O projeto-piloto arrancou em 2018, depois de um convite feito pela então secretária de Estado para a Cidadania e a Igualdade, Catarina Marcelino, para que a instituição de Águeda, com décadas de trabalho junto de milhares de pessoas com deficiência, abraçasse este novo desafio.
Em entrevista à agência Lusa, a diretora técnica da CERCIAG admitiu que, na altura, o projeto foi um desafio que criou medos, já que, apesar da experiência junto das pessoas com deficiência, a instituição não tinha qualquer experiência na área da violência doméstica.
“Nós achámos que seríamos capazes porque [estava sinalizada] alguma dificuldade em responder às necessidades desta população muito específica na área da violência”, apontou Luísa Carvalho.
A responsável explicou que o projeto arrancou como piloto para que depois “se extraíssem conclusões que fossem capazes de servir de base a resultados e indicadores e que pudesse ser um projeto replicável” a nível nacional.
Segundo Luísa Carvalho, o projeto-piloto deveria durar cerca de dois anos, mas a pandemia alterou os prazos e arrastou até 2023 o que deveria ter terminado em 2020.
Por outro lado, salientou, a pandemia teve também como consequência que as sinalizações por violência doméstica baixassem em comparação com anos anteriores, uma vez que vítima e agressor passaram a viver juntos 24 horas por dia.
“Os casos que foram reportados são claramente inferiores e, no caso das mulheres com deficiência, a questão é ainda mais grave [porque] habitualmente a mulher com deficiência vive com o cuidador, que na maioria das vezes é o agressor e em muitas situações é também o representante legal”, apontou a responsável.
De acordo com a diretora técnica, a resposta existente, e que se traduz na única casa de abrigo deste género em todo o país, é deficitária para a procura que tem existido, fruto de número de casos sinalizados.

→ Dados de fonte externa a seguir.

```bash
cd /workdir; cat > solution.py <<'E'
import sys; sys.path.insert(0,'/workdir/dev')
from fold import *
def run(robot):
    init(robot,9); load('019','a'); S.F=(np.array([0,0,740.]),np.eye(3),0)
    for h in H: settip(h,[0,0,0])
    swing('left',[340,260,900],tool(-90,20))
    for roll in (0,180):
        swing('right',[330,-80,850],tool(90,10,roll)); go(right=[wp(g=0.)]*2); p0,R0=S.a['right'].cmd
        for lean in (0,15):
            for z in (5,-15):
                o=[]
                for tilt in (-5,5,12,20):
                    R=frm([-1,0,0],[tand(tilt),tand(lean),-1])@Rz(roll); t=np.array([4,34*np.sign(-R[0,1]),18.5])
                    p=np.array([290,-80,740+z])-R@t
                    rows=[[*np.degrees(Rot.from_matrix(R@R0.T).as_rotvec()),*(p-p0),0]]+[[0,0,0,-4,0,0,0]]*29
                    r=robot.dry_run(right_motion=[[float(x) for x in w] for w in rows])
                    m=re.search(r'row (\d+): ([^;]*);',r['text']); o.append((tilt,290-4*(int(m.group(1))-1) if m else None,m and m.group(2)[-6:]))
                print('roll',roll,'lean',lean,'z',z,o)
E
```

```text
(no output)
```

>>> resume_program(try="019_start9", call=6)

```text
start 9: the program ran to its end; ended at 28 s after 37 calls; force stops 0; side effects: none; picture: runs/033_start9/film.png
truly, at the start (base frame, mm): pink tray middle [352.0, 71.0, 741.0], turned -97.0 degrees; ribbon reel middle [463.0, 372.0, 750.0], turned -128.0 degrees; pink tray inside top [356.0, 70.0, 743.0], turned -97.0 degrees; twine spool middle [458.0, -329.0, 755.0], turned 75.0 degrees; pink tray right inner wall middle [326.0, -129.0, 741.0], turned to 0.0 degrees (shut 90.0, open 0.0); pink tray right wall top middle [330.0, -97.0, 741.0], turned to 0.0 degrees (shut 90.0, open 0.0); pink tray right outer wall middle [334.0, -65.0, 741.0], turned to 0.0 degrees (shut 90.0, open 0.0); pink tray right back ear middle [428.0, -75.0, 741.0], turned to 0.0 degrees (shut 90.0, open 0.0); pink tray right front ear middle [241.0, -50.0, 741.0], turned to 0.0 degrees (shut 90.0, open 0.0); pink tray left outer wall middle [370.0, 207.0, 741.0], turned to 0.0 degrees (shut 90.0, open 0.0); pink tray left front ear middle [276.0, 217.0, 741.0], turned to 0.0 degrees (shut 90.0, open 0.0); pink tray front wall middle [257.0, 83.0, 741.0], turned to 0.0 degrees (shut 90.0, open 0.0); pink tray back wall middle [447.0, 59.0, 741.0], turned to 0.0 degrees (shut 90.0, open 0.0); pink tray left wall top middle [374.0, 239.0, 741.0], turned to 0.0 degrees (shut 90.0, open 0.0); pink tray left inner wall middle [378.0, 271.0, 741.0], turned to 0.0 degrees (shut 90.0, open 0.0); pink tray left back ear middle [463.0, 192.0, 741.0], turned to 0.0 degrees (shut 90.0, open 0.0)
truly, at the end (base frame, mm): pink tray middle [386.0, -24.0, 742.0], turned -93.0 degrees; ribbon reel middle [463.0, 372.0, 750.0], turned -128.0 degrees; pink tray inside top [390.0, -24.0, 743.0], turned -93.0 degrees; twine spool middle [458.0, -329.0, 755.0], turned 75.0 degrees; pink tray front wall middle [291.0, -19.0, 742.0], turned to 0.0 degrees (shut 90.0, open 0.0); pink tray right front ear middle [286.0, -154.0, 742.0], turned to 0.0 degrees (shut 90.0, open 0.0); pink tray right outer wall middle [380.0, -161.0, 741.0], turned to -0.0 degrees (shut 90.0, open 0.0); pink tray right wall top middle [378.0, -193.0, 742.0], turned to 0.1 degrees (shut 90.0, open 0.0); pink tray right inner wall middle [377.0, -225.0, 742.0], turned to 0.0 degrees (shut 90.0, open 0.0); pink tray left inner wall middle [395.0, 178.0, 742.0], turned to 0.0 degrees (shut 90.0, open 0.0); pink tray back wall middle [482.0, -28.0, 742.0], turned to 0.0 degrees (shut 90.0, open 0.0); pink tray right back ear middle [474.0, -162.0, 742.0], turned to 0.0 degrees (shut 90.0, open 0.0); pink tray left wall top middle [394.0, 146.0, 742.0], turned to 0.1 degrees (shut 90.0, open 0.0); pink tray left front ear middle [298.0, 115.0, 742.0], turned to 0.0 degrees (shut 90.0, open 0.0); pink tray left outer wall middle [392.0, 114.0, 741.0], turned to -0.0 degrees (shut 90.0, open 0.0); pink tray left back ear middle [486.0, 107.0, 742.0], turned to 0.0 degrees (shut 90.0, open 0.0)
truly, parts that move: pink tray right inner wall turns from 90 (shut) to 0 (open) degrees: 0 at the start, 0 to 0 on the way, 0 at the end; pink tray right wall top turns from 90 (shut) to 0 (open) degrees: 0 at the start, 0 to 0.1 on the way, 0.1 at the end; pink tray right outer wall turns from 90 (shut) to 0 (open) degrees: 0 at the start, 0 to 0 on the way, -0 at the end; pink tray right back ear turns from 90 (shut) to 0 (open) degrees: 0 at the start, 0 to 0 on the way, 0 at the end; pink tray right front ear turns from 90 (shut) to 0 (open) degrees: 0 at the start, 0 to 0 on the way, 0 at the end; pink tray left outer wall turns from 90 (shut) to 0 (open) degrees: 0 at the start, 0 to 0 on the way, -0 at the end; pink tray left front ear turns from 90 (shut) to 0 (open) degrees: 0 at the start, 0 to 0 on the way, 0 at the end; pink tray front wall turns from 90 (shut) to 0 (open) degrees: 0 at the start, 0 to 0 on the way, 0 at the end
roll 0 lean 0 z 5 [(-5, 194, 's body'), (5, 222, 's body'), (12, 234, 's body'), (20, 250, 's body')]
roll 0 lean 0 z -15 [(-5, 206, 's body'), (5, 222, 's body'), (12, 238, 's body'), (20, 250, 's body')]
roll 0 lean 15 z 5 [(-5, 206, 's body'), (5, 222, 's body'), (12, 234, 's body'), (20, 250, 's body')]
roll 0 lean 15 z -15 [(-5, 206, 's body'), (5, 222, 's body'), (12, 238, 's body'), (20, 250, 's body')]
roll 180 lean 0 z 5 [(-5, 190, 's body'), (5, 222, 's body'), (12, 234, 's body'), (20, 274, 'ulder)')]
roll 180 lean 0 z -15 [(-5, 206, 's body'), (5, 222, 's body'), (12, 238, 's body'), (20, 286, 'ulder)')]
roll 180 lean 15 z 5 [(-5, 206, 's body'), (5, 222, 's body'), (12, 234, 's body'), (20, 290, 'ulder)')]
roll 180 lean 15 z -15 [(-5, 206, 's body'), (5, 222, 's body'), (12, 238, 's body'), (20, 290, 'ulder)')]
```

“Claramente, em termos das sinalizações que temos, os sete lugares são manifestamente insuficientes”, alertou, destacando todo o trabalho de longo prazo que tem de ser feito com estas pessoas, nomeadamente a construção de um projeto de vida que passe pelo regresso à localidade de origem.
Luísa Carvalho defendeu que é preciso capacitar estas mulheres, mas tendo em conta que a informação tem de ser acessível do ponto de vista cognitivo, já que o acesso à informação “é também um direito fundamental”, e porque só desta forma será possível “prevenir atempadamente (…) situações de violência futura”.
A responsável apontou que “grande parte” destas mulheres são vítimas das pessoas que tinham a obrigação de as proteger, enunciando que há casos de agressões sexuais, situações de abuso medicamentoso, dependência financeira ou retirada de próteses para que as pessoas percam autonomia.
Para a diretora técnica, o trabalho que é feito com estas pessoas serve também para lhes devolver visibilidade e dignidade, salientando que estes cinco anos têm sido “uma experiência única”, num caminho “trilhado com elas”.
Admite, no entanto, que a instituição não estava preparada para que o projeto se arrastasse tanto no tempo, salientando que, ao problema da falta de vagas se soma a falta de respostas nas áreas de residência.
“Está a ser absolutamente impossível e isso cria-nos imensos problemas”, denunciou.
Revelou, por outro lado, que o financiamento da casa de abrigo tem sido um problema ao longo dos anos e que a verba que a instituição recebe não cobre sequer 50% das despesas. Razão pela qual foi pedida ajuda à autarquia local, que garante mais 30% dos custos.
“Conseguimos 80%, mas ainda ficam a faltar 20%”, apontou, alertando que a situação é “absolutamente insustentável” e que em causa estão pessoas com “graves dependências”, algumas das quais “nunca vão ser autónomas”.
Por esta razão, Luísa Carvalho admite que toda e qualquer verba angariada pela iniciativa “Uma Imagem Solidária”, que reúne fotografias de fotojornalistas profissionais e amadores e que este ano reverte para esta instituição, “são extraordinariamente bem-vindas”.
A responsável alertou que o financiamento da casa de abrigo termina em junho e ainda não abriu novo concurso, o que a leva a defender que este tipo de resposta deixe de estar dependente de fundos comunitários para passar a estar incluído no Orçamento do Estado.
Disse ainda ter tido uma conversa com a secretária de Estado da Igualdade e Migrações, Isabel de Almeida Rodrigues, que a tranquilizou, deixando a garantia de continuidade do projeto.